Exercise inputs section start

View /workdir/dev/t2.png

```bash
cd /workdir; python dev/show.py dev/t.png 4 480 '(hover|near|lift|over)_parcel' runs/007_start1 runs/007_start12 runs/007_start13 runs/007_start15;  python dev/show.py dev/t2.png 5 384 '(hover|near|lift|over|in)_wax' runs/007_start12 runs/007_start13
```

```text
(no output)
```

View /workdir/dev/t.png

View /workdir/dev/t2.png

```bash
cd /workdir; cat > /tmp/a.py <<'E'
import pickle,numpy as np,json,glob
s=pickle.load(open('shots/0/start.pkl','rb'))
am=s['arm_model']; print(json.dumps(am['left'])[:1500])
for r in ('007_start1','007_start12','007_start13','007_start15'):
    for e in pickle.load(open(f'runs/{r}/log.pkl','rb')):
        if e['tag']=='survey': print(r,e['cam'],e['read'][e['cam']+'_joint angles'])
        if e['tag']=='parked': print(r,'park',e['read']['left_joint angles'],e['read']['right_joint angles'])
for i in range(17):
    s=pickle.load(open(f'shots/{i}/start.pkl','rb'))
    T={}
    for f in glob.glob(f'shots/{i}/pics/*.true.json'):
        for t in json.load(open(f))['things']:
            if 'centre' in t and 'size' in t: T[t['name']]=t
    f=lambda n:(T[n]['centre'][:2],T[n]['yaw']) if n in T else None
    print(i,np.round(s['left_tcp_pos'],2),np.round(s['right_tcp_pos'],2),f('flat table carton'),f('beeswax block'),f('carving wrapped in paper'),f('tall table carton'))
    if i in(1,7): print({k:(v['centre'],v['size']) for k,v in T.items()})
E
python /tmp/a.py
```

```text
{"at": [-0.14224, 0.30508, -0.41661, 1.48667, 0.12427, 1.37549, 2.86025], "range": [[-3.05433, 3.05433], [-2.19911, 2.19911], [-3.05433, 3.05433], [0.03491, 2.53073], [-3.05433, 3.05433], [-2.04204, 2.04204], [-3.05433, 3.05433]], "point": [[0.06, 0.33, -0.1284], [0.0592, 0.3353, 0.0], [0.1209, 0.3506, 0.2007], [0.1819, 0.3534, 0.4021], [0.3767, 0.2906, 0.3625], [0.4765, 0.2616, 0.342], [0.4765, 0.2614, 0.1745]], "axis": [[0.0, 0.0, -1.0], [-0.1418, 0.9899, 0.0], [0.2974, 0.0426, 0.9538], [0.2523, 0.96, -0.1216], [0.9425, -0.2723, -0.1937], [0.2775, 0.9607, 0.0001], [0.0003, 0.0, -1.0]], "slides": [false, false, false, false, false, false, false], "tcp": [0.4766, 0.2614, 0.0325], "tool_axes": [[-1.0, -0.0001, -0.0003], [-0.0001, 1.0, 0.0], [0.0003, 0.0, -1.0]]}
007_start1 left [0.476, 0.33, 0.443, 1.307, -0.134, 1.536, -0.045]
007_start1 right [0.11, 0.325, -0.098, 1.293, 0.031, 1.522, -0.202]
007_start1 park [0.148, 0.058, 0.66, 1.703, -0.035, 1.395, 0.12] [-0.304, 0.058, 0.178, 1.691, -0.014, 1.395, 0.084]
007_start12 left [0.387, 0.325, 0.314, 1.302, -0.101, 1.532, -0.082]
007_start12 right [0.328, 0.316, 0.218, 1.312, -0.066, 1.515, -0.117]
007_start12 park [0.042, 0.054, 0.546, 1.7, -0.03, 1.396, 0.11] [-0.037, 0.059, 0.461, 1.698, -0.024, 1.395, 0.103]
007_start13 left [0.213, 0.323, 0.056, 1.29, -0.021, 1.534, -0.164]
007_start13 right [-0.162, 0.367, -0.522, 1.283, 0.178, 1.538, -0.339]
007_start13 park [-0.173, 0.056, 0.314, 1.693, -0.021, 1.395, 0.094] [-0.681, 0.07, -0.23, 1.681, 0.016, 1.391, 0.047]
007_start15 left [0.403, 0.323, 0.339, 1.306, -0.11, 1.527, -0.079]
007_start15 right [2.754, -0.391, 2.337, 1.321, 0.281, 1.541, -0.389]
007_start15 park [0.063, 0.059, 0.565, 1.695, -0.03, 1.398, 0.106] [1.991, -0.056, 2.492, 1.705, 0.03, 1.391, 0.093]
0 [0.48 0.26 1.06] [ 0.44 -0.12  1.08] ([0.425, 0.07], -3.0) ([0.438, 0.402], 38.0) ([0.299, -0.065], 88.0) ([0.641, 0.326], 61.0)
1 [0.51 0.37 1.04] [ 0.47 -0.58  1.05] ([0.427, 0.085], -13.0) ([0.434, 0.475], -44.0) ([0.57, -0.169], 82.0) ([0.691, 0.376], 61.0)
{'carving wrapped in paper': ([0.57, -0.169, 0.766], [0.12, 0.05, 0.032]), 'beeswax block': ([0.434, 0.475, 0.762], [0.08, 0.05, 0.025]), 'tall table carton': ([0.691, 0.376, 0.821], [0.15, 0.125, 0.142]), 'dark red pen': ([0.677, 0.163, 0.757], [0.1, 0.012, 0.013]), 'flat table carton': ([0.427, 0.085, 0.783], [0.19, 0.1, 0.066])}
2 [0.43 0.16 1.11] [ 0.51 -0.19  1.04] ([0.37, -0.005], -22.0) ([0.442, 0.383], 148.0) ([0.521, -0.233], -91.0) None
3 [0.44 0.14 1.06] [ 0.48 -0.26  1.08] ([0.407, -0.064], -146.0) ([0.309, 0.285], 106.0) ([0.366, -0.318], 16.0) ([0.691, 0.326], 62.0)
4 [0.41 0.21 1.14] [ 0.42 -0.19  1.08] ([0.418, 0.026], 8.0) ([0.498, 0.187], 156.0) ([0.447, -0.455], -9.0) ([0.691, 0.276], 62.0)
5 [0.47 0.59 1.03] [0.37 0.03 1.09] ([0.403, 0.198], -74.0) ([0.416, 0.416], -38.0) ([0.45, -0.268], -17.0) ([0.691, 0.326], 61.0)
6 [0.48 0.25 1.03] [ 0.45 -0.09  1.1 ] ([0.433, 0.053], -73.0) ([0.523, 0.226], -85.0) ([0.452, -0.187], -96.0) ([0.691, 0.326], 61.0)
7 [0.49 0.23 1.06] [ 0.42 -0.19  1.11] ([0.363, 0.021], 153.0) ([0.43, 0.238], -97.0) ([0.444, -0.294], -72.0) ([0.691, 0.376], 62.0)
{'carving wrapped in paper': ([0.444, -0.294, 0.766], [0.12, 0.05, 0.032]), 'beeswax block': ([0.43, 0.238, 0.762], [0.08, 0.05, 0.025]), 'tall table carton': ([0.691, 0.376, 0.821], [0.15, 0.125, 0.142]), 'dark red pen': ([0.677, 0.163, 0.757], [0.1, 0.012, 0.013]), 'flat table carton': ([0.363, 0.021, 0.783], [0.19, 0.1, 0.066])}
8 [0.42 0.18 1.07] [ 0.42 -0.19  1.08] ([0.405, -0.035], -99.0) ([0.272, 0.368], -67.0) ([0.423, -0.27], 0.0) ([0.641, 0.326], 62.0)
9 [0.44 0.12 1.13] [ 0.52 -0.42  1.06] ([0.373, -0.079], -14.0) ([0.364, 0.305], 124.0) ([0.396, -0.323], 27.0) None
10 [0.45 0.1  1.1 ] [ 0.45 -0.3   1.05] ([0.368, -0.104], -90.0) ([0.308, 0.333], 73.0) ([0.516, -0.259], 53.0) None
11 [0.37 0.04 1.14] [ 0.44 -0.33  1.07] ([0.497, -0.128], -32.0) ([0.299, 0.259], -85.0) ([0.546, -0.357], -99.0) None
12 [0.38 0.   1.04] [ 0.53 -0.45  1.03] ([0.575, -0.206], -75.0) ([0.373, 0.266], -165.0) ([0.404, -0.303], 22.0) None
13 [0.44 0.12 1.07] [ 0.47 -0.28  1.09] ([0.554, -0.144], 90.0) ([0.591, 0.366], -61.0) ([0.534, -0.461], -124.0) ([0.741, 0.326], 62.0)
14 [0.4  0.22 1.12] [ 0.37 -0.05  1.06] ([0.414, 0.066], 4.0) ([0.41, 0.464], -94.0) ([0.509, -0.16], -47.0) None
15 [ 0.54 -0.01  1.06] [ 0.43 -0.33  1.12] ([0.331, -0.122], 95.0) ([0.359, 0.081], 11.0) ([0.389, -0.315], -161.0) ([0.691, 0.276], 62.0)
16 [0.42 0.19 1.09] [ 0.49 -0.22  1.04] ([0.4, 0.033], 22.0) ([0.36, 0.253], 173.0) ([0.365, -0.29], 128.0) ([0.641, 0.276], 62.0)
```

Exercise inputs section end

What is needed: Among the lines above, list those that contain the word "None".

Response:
    f=lambda n:(T[n]['centre'][:2],T[n]['yaw']) if n in T else None
2 [0.43 0.16 1.11] [ 0.51 -0.19  1.04] ([0.37, -0.005], -22.0) ([0.442, 0.383], 148.0) ([0.521, -0.233], -91.0) None
9 [0.44 0.12 1.13] [ 0.52 -0.42  1.06] ([0.373, -0.079], -14.0) ([0.364, 0.305], 124.0) ([0.396, -0.323], 27.0) None
10 [0.45 0.1  1.1 ] [ 0.45 -0.3   1.05] ([0.368, -0.104], -90.0) ([0.308, 0.333], 73.0) ([0.516, -0.259], 53.0) None
11 [0.37 0.04 1.14] [ 0.44 -0.33  1.07] ([0.497, -0.128], -32.0) ([0.299, 0.259], -85.0) ([0.546, -0.357], -99.0) None
12 [0.38 0.   1.04] [ 0.53 -0.45  1.03] ([0.575, -0.206], -75.0) ([0.373, 0.266], -165.0) ([0.404, -0.303], 22.0) None
14 [0.4  0.22 1.12] [ 0.37 -0.05  1.06] ([0.414, 0.066], 4.0) ([0.41, 0.464], -94.0) ([0.509, -0.16], -47.0) None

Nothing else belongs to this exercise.